Did you enjoy His Only Wife by Peace Adzo Medie, the September 2022 selection for the Facebook Book Club? Check out some other books featuring strong women in conflict-filled relationships then head over to the group to find out what October’s book will be and join in on our community conversations.



Before We Visit the Goddess by Chitra Banerjee Divakaruni
Three generations of Indian mothers and daughters discover their greatest source of strength in one another, from a baker’s daughter who dreams of an impossible education, to the daughter who confronts her culture and independence in America, to the granddaughter who learns indelible lessons about freedom and heartbreak.

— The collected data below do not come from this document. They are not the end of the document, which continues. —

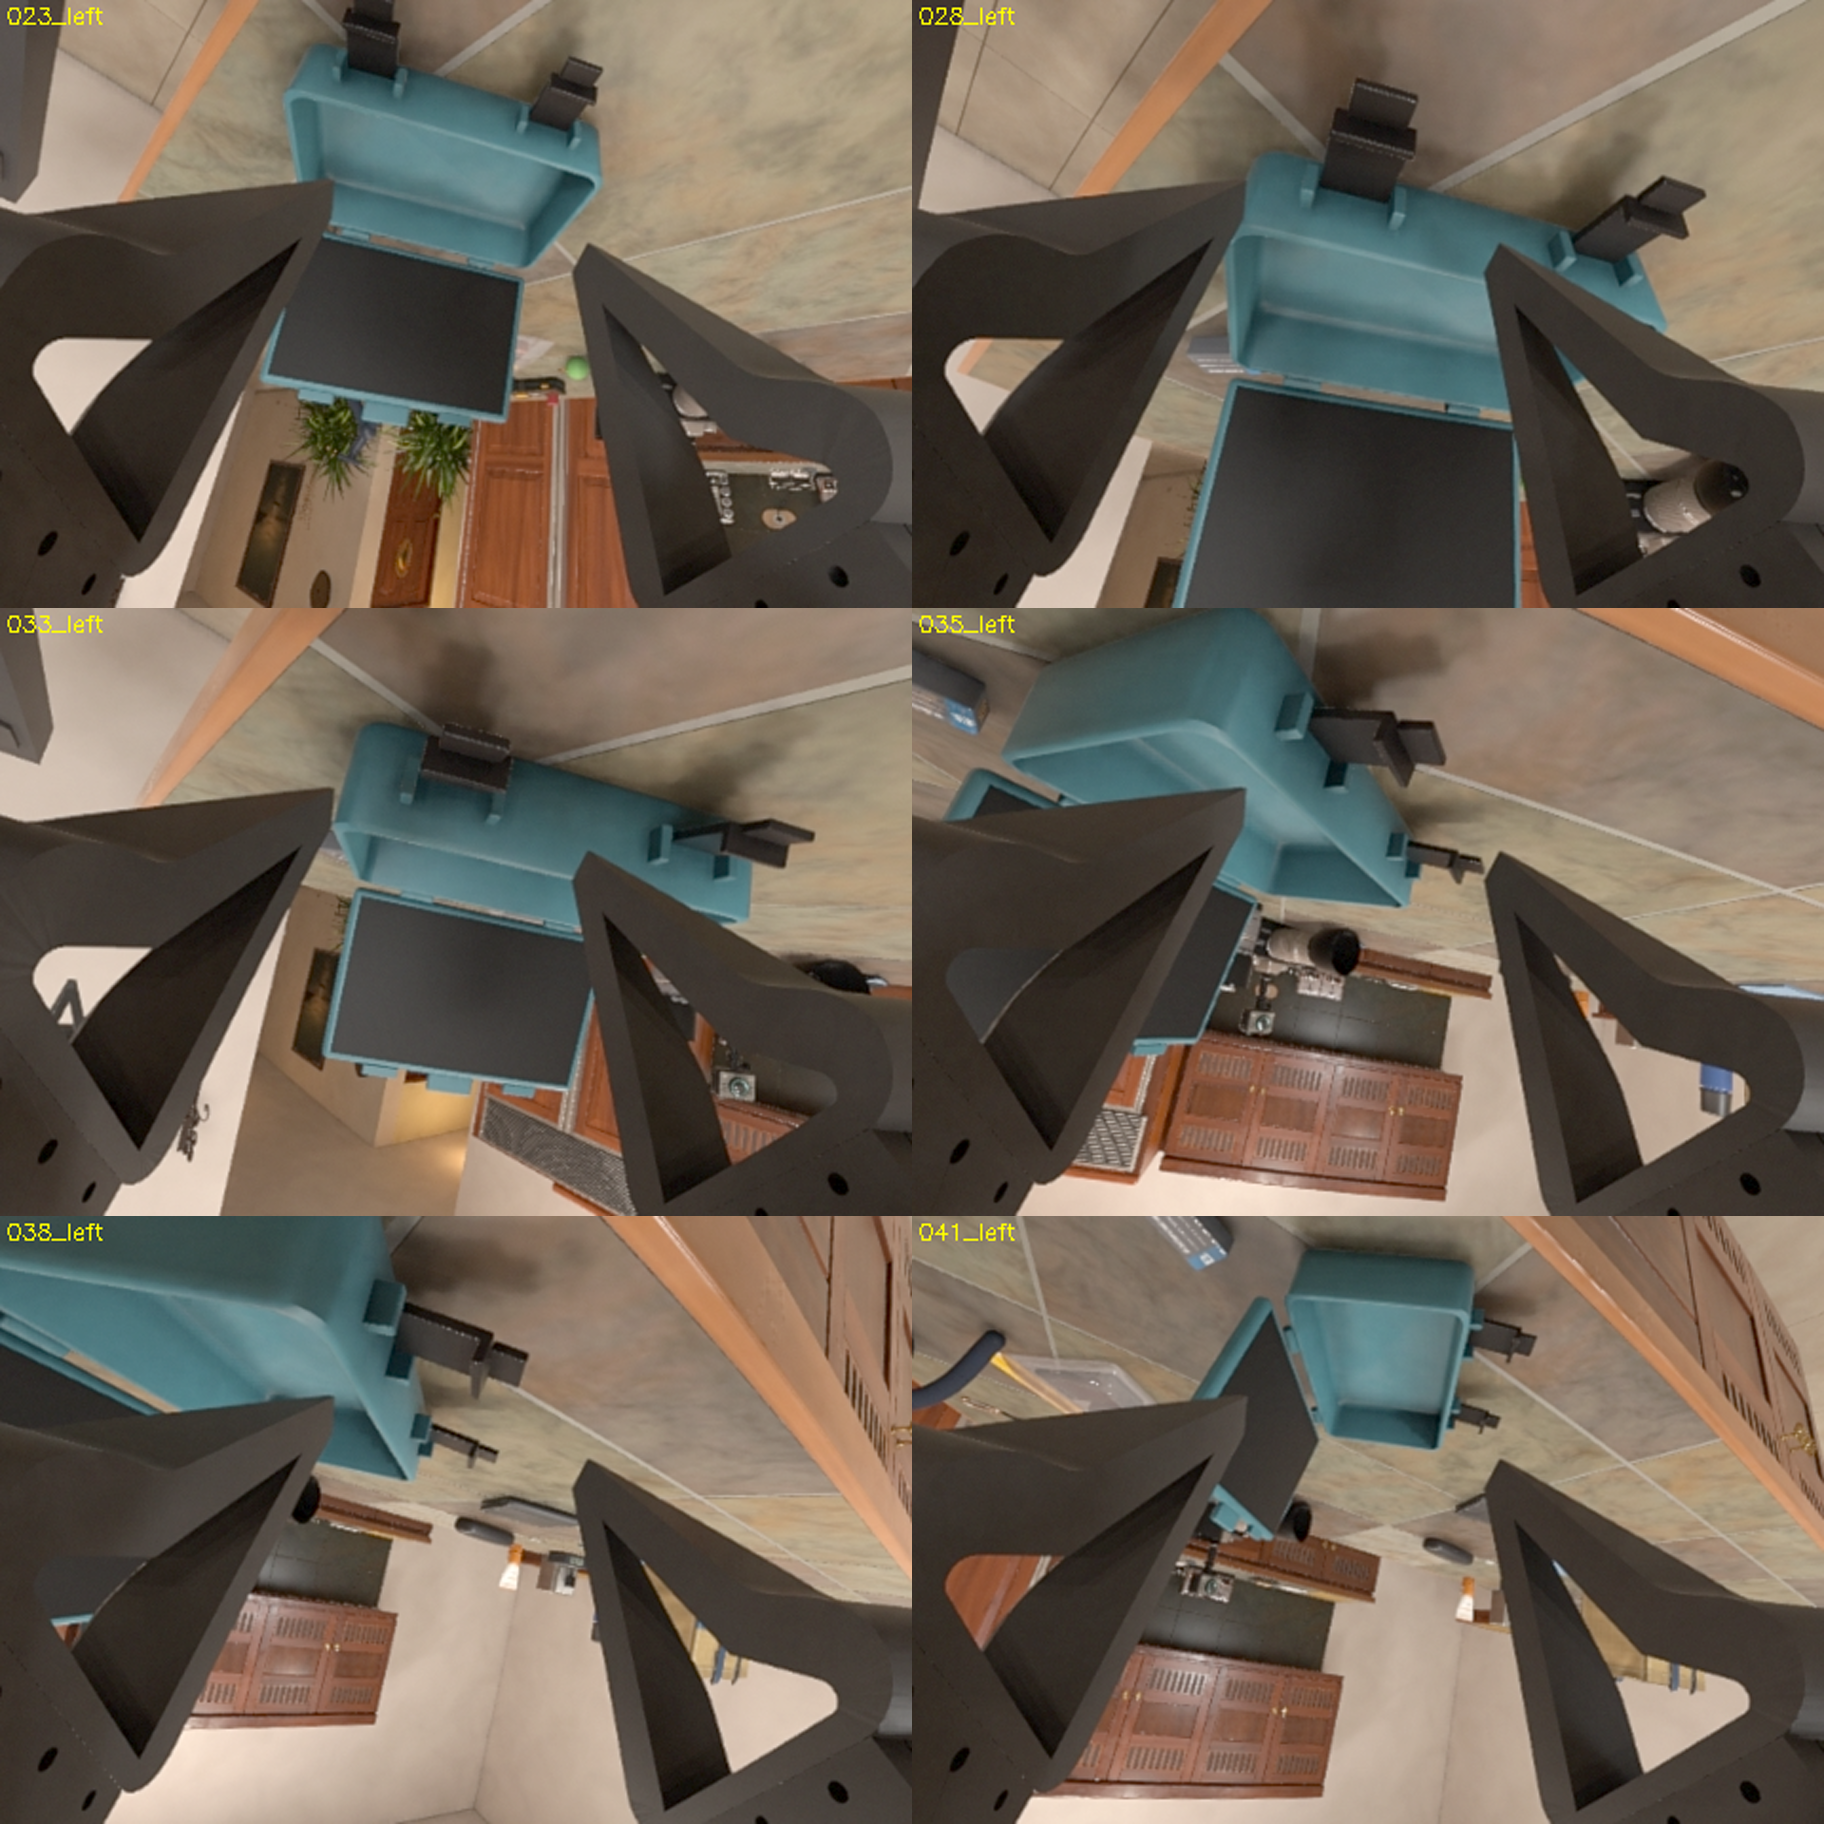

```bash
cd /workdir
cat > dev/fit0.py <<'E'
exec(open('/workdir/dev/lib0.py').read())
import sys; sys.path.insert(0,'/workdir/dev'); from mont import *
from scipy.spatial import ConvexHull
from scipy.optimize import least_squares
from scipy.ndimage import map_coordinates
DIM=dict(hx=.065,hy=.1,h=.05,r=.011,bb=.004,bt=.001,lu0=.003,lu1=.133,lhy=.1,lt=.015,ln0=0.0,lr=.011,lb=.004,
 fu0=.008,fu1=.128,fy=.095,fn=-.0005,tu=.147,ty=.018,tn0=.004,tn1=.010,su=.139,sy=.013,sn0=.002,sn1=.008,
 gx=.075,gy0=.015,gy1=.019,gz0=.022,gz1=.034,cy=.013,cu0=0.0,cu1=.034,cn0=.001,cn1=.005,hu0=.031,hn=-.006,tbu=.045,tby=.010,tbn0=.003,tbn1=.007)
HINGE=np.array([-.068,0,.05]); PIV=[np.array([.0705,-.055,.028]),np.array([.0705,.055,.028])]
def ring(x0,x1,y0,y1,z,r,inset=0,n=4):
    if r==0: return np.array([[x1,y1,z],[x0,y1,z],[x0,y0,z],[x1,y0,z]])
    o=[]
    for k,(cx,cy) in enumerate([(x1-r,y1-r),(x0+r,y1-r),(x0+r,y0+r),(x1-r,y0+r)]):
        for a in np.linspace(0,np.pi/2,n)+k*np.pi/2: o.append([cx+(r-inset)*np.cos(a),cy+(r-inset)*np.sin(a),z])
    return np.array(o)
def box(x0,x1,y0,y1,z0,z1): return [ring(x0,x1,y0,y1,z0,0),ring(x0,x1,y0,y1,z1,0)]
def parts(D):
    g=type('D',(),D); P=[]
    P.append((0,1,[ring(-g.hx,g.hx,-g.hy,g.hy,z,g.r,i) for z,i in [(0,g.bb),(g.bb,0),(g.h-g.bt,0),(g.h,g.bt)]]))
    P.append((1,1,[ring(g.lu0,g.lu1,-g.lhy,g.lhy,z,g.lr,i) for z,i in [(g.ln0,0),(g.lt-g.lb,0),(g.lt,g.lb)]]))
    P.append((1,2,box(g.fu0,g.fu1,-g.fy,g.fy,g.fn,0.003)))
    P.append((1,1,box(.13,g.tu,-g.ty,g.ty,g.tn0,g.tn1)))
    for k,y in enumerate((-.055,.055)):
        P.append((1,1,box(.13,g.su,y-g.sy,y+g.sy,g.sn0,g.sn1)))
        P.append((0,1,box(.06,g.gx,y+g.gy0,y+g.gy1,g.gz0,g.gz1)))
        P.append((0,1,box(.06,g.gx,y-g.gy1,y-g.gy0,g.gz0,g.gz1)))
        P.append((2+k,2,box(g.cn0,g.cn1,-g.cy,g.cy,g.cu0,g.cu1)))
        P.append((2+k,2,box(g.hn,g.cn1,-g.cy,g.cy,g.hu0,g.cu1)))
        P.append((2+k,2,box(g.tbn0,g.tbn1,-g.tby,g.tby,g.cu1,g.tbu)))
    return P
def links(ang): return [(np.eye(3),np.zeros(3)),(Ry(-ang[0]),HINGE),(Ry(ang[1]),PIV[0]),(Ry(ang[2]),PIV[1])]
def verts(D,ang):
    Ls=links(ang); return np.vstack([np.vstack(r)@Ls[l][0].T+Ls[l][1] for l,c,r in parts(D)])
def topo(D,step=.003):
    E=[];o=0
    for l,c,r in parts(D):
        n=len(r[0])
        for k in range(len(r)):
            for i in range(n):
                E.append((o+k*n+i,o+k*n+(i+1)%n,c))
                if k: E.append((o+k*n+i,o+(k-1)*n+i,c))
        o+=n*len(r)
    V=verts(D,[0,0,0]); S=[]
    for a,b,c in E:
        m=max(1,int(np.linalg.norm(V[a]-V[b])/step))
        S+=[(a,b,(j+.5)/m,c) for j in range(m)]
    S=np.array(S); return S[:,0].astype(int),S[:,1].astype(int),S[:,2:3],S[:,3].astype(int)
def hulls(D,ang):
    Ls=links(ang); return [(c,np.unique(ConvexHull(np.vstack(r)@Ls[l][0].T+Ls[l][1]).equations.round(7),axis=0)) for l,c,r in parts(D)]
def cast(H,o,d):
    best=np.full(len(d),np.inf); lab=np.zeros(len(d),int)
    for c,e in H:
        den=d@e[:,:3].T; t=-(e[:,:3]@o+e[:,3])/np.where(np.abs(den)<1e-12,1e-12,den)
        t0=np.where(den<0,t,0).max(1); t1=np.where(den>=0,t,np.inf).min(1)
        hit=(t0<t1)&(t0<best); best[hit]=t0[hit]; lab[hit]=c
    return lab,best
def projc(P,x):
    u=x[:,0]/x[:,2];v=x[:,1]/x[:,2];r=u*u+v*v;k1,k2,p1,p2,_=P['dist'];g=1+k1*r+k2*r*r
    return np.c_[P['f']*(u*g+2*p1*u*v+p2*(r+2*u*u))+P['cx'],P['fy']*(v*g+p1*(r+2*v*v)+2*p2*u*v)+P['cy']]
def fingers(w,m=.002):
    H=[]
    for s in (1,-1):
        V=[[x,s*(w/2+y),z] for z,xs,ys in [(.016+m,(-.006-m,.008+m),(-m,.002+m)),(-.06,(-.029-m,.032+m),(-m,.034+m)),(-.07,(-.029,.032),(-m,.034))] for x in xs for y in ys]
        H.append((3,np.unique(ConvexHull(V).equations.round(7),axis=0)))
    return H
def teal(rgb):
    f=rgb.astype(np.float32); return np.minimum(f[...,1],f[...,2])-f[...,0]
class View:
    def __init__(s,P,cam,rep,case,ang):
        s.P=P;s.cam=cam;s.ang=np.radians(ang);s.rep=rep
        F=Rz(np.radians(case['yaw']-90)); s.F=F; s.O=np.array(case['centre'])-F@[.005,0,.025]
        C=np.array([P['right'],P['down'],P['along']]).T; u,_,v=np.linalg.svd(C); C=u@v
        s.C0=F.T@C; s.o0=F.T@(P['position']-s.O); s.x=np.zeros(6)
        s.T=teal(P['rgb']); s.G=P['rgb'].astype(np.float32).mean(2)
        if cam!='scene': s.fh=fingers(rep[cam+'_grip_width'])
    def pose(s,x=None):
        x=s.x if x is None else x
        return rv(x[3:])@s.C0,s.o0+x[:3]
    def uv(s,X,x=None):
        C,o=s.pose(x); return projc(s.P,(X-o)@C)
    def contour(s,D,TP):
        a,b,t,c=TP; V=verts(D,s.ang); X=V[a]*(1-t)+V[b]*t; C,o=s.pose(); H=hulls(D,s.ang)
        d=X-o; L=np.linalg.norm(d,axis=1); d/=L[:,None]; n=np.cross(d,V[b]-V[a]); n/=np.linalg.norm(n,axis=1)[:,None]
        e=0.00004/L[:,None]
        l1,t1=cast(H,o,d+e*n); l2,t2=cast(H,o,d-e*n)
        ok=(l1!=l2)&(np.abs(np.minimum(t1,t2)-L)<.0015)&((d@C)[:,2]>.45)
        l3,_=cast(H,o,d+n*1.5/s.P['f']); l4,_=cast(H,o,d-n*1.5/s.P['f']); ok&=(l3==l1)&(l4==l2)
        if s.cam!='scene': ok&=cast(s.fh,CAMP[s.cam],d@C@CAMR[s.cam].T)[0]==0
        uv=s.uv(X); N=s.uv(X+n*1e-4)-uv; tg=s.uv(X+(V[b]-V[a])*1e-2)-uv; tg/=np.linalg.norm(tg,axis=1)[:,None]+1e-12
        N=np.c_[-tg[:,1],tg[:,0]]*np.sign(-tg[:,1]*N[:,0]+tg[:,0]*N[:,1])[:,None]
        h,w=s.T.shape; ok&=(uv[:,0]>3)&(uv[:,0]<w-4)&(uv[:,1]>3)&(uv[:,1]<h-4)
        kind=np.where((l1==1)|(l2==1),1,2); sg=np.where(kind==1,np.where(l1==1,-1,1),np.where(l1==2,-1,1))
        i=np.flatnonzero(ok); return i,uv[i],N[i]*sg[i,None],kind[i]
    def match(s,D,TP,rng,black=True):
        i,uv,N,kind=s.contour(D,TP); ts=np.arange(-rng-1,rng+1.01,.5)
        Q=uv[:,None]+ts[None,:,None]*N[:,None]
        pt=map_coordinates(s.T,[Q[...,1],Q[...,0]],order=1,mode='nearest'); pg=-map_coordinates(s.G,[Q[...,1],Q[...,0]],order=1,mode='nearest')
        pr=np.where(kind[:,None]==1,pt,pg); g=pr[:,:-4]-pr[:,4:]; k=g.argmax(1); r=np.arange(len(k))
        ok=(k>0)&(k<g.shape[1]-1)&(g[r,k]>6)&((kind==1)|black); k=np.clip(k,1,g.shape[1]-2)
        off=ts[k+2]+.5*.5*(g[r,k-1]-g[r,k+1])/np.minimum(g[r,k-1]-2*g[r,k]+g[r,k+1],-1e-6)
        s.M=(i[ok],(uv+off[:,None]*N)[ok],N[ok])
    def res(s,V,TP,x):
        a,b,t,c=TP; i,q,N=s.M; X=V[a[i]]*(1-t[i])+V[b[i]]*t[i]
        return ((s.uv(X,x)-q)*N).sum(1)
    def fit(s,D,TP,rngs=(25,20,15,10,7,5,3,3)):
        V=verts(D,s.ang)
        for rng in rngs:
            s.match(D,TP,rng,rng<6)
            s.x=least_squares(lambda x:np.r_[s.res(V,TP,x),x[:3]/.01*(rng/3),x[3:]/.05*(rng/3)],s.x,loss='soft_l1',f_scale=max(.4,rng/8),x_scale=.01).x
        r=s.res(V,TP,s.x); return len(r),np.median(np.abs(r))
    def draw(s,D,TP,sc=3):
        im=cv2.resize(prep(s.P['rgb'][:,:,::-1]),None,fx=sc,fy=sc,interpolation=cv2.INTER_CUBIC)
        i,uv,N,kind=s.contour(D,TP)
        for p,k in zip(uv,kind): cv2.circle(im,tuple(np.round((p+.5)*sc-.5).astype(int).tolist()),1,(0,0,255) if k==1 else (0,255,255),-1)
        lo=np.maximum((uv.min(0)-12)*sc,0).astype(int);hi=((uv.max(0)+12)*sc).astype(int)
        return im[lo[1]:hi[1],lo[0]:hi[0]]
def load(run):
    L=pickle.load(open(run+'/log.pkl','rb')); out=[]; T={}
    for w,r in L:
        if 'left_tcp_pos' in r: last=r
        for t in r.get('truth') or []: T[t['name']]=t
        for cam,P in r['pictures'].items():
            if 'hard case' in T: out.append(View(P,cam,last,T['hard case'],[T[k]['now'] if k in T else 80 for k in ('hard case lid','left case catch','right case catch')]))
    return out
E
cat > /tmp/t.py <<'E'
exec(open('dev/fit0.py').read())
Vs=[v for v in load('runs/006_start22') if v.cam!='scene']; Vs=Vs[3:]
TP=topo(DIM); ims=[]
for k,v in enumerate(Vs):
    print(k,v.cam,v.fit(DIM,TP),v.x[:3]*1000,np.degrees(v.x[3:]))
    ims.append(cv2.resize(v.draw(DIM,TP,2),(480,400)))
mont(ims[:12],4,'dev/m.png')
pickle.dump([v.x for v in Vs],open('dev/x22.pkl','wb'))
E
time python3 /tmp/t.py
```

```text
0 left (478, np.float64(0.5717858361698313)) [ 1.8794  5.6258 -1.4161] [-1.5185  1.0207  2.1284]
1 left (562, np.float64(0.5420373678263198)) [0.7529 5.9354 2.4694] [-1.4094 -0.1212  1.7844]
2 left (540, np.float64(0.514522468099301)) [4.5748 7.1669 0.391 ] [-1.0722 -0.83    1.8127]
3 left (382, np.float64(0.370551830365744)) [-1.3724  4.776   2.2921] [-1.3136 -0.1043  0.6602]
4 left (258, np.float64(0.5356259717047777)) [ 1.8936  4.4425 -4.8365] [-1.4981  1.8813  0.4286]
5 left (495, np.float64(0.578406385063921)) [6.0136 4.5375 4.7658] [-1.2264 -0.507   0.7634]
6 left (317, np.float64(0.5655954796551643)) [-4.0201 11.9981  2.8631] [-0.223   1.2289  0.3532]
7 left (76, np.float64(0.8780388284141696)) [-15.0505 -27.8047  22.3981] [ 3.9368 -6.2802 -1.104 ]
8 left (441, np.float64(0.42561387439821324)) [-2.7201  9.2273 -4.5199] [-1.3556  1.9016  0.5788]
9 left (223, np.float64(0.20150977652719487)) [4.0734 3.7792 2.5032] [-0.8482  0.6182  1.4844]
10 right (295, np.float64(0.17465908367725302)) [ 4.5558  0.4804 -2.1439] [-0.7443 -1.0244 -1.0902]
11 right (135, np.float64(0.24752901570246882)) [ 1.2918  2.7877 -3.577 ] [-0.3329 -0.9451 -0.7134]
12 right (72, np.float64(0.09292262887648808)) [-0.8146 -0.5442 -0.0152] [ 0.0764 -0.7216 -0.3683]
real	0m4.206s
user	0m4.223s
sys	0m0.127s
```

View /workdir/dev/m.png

Stay With Me by Ayobami Adebayo
Despite cultural pressures for her husband to take a second wife, Yejide trusts that Akin would never do so… until, after four years of failing to conceive a child, he does. Under constant scrutiny to conceive and keeping secrets from one other, the couple struggles while their marriage falters and the country’s political system crumbles. Alternating chapters told from each characters’ perspective capture both the agony of would-be parents struggling with infertility, and the broader turmoil in Nigeria during the late 1980s.
The First Wife: A Tale of Polygamy by Paulina Niketche
After twenty years of marriage, Rami discovers that her husband has been living a double–or rather, a quintuple–life. Tony, a senior police officer in Maputo, has apparently been supporting four other families for many years. After Tony is forced to marry the four other women–as well as an additional lover–according to polygamist custom, the rival lovers join together to declare their voices and demand their rights. In this brilliantly funny and feverishly scathing critique, a major work from Mozambique’s first published female novelist, Paulina Chiziane explores her country’s traditional culture, its values and hypocrisy, and the subjection of women the world over.



Dominicana by Angie Cruz
Fifteen-year-old Ana Cancion never dreamed of moving from the Dominican countryside to America. But when Juan Ruiz proposes and promises to take her to New York City, she has to say yes. It doesn’t matter that he is twice her age, that there is no love between them. Their marriage is an opportunity for her entire close-knit family to eventually immigrate. So on New Year’s Day, 1965, Ana becomes a wife confined to a cold six-floor walk-up in Washington Heights. Lonely and miserable, Ana hatches a reckless plan to escape. But at the bus terminal, she is stopped by Cesar, Juan’s free-spirited younger brother, who convinces her to stay. As the Dominican Republic slides into political turmoil, Juan returns to protect his family’s assets, leaving Cesar to take care of Ana. Suddenly, Ana is free to imagine the possibility of a different kind of life in America. When Juan returns, Ana must decide once again between her heart and her duty to her family. In bright, musical prose that reflects the energy of New York City, Angie Cruz’s Dominicana is a vital portrait of the immigrant experience and the timeless coming-of-age story of a young woman finding her voice in the world.
Crazy Rich Asians by Kevin Kwan
Crazy Rich Asians is the outrageously funny debut novel about three super-rich, pedigreed Chinese families and the gossip, backbiting, and scheming that occurs when the heir to one of the most massive fortunes in Asia brings home his ABC (American-born Chinese) girlfriend to the wedding of the season. When Rachel Chu agrees to spend the summer in Singapore with her boyfriend, Nicholas Young, she envisions a humble family home, long drives to explore the island, and quality time with the man she might one day marry. What she doesn’t know is that Nick’s family home happens to look like a palace, that she’ll ride in more private planes than cars, and that with one of Asia’s most eligible bachelors on her arm, Rachel might as well have a target on her back.
Grown-Up Pose by Sonya Lalli
Telling her conservative Indian parents that she was separating from her husband was the hardest thing Anu Desai has ever done – and she’s still dealing with the fallout. She has a young daughter to raise and a loud, opinionated family to appease. And when she invests all of her savings into running her own yoga studio, the feelings of irresponsibility send Anu reeling. She’ll be forced to look inside herself to become the strong, independent woman she’s never had the chance to be – the kind of woman who would be proud to have her daughter follow in her footsteps.